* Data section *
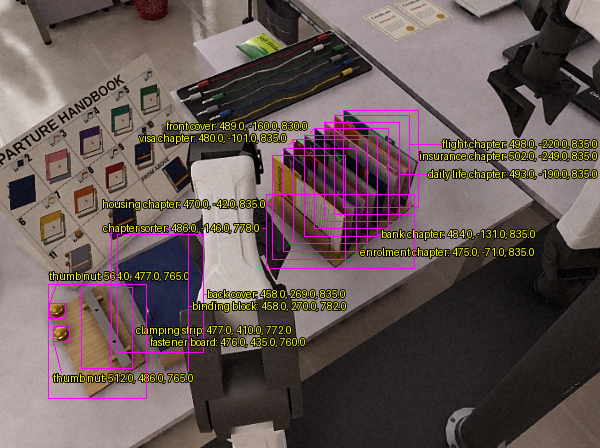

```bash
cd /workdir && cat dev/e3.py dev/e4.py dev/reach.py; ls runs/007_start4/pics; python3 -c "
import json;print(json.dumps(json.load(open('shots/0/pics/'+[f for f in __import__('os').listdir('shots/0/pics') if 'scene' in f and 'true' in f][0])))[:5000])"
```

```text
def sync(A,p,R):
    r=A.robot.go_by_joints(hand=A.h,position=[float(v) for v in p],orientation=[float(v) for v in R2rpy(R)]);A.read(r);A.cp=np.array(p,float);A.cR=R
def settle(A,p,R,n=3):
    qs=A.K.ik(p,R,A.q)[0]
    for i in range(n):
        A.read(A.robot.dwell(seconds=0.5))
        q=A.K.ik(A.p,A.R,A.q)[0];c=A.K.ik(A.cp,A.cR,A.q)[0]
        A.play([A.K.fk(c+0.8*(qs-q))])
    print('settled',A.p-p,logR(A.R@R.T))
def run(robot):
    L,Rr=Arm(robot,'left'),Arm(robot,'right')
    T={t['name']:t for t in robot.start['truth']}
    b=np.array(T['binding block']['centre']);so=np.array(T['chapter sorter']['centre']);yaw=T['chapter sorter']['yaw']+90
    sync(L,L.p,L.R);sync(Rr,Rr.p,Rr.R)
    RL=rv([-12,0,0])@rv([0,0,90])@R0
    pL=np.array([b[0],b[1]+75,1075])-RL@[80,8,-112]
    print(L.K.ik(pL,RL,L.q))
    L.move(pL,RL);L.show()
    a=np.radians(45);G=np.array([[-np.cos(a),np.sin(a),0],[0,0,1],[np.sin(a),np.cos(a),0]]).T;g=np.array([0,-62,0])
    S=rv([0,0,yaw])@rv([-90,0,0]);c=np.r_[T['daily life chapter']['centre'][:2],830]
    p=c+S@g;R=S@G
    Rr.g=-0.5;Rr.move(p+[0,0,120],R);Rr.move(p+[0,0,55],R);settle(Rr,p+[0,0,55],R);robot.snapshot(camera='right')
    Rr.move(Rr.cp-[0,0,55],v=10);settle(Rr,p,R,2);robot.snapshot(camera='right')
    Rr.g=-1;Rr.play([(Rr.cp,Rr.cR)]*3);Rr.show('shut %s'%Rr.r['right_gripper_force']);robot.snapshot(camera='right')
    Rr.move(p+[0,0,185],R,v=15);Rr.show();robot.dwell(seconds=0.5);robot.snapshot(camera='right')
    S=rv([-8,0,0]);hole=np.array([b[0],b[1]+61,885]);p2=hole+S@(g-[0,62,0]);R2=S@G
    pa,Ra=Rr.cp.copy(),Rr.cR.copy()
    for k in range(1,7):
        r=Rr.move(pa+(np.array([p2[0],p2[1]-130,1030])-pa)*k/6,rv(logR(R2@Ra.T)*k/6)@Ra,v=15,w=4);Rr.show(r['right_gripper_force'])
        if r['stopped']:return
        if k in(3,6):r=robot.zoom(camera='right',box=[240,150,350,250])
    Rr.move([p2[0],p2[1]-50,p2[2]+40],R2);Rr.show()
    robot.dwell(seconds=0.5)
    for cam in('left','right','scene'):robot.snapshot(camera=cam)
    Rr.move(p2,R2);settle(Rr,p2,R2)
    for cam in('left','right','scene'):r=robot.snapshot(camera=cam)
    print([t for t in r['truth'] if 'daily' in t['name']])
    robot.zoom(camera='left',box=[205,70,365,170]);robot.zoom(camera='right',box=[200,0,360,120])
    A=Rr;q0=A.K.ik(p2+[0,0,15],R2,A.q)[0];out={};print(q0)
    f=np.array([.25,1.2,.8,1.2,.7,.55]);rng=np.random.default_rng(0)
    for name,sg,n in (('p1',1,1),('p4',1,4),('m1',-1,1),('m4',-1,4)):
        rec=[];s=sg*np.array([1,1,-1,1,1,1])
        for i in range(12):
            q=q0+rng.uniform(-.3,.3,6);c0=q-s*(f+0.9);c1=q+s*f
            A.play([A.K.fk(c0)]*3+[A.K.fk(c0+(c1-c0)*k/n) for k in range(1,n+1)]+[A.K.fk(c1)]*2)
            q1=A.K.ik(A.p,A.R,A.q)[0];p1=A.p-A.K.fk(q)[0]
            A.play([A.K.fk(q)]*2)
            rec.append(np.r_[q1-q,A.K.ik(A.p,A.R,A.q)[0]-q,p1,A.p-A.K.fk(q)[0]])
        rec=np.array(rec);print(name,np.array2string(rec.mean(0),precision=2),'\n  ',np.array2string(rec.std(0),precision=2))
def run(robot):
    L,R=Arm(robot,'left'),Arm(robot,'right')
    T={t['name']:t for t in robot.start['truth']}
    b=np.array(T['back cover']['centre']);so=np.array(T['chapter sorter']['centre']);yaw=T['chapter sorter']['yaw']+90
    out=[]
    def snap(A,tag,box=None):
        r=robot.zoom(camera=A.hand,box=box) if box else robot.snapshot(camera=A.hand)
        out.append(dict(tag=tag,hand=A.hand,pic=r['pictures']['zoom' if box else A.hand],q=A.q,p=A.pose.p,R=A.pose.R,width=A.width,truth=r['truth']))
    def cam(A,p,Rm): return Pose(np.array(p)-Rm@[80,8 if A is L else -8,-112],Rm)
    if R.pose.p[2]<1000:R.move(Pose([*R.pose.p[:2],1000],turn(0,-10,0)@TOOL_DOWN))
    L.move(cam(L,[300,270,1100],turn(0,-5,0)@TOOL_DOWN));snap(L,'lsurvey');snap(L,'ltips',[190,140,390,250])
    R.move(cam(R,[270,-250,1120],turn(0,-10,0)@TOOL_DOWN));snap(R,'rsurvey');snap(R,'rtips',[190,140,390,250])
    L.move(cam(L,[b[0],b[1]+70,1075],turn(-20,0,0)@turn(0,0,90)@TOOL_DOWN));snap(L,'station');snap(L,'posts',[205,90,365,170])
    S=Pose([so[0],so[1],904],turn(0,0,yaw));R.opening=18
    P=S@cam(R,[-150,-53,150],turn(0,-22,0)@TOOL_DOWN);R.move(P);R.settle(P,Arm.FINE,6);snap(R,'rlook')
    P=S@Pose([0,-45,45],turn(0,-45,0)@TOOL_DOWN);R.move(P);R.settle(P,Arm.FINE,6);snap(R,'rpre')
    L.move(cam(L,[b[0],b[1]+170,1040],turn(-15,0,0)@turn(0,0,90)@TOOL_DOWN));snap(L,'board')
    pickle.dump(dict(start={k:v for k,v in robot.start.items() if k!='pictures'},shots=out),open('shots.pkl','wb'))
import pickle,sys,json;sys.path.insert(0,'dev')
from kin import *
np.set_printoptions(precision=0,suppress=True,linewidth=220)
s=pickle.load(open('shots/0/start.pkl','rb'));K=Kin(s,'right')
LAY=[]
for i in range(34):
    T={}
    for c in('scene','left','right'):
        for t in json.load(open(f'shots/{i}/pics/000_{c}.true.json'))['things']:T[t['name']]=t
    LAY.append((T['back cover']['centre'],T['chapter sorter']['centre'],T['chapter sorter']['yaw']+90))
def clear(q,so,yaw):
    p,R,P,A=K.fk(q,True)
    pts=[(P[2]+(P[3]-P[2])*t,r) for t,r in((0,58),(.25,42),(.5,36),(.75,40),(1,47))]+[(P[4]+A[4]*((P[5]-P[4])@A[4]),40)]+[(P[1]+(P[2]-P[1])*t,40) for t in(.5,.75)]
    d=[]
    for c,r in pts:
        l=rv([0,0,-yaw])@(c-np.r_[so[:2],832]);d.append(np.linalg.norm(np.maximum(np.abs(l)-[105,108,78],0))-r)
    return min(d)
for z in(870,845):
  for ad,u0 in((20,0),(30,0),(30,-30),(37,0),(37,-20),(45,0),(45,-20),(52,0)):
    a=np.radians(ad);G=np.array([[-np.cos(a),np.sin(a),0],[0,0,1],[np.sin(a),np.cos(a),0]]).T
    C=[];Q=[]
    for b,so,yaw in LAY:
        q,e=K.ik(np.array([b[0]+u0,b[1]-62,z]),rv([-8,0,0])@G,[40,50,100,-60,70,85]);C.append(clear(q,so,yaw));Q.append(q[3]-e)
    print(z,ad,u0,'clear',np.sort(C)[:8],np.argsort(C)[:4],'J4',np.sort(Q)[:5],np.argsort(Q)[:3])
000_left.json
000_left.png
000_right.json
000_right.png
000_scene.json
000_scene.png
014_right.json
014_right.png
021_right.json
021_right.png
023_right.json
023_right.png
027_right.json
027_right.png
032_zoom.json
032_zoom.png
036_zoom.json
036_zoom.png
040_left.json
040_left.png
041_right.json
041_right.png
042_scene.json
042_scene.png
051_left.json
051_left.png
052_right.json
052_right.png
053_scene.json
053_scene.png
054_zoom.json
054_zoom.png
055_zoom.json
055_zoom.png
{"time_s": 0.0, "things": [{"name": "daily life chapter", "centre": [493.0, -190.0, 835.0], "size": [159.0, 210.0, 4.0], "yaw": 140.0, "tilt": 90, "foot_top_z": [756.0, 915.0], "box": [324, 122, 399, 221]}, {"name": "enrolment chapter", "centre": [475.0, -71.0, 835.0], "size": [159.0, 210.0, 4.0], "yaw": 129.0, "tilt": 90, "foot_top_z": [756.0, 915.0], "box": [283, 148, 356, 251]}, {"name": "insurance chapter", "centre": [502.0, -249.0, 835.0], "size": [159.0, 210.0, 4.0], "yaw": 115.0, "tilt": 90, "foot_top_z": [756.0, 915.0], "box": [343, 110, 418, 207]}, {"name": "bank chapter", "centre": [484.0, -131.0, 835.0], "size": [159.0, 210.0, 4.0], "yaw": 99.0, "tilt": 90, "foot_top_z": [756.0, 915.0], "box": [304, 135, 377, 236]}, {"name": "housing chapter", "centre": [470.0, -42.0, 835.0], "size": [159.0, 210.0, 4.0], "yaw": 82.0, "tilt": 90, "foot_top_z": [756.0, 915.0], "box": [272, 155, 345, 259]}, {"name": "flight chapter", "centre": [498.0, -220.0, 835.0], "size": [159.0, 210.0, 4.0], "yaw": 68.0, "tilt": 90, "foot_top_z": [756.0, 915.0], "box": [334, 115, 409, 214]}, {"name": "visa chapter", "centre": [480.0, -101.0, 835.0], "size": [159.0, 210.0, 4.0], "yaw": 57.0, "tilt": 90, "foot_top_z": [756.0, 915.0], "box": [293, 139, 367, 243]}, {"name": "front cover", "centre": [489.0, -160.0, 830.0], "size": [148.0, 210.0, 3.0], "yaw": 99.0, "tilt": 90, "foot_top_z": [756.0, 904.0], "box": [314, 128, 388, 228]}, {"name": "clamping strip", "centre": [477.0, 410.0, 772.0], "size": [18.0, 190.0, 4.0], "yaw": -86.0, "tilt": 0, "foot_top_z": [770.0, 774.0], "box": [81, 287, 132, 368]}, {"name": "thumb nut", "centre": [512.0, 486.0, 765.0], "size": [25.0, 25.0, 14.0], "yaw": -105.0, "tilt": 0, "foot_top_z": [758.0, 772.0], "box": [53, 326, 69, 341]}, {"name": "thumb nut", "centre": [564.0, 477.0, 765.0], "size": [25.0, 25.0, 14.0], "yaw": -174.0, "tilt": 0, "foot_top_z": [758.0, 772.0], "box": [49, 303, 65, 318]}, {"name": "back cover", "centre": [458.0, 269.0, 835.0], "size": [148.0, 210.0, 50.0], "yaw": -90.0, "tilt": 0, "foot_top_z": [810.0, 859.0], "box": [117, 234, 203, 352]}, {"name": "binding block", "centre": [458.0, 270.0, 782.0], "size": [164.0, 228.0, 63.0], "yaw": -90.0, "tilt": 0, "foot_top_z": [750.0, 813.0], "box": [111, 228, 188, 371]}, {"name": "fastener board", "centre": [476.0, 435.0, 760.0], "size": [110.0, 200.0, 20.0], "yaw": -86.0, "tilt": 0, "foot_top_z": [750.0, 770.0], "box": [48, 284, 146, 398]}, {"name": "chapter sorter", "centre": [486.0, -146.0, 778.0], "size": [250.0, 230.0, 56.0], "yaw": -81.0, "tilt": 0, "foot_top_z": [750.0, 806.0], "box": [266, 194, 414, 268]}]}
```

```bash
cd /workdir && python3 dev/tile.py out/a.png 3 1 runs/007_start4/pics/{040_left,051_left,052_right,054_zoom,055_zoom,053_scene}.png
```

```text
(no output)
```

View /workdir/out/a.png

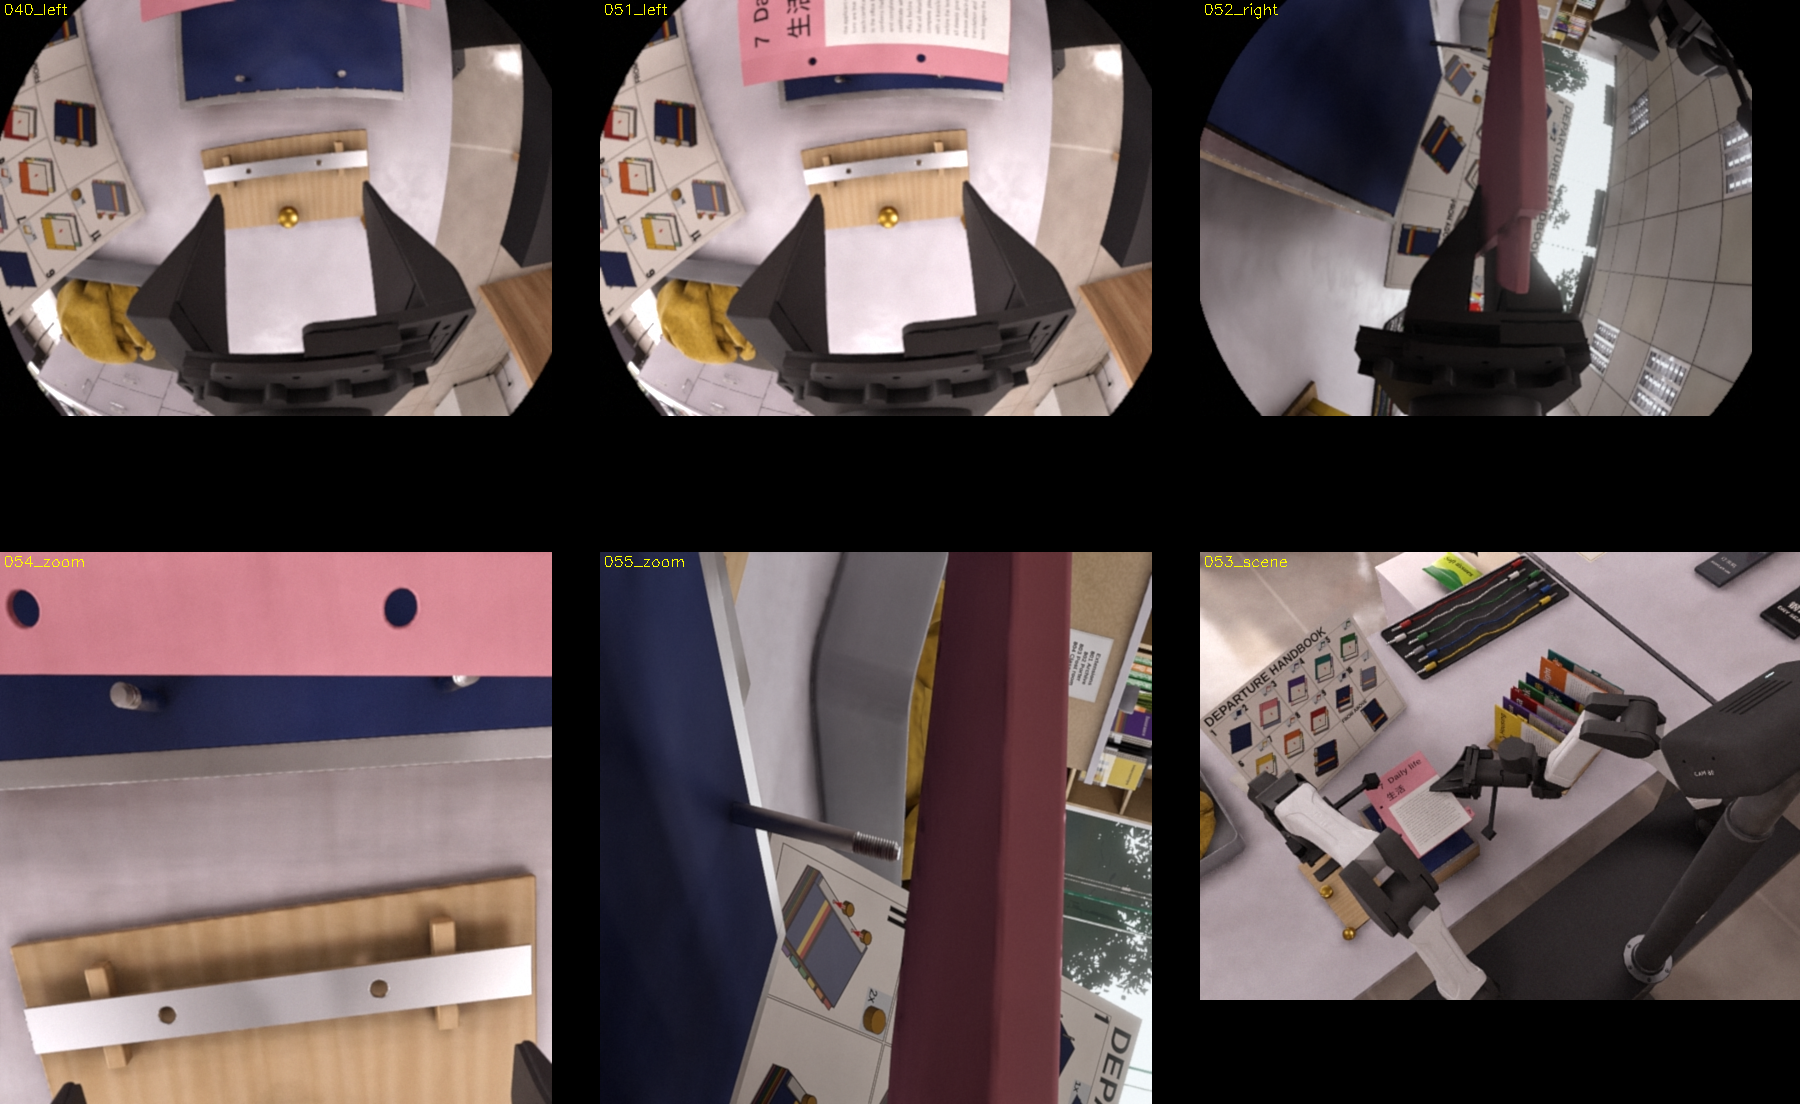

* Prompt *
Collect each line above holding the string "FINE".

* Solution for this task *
    P=S@cam(R,[-150,-53,150],turn(0,-22,0)@TOOL_DOWN);R.move(P);R.settle(P,Arm.FINE,6);snap(R,'rlook')
    P=S@Pose([0,-45,45],turn(0,-45,0)@TOOL_DOWN);R.move(P);R.settle(P,Arm.FINE,6);snap(R,'rpre')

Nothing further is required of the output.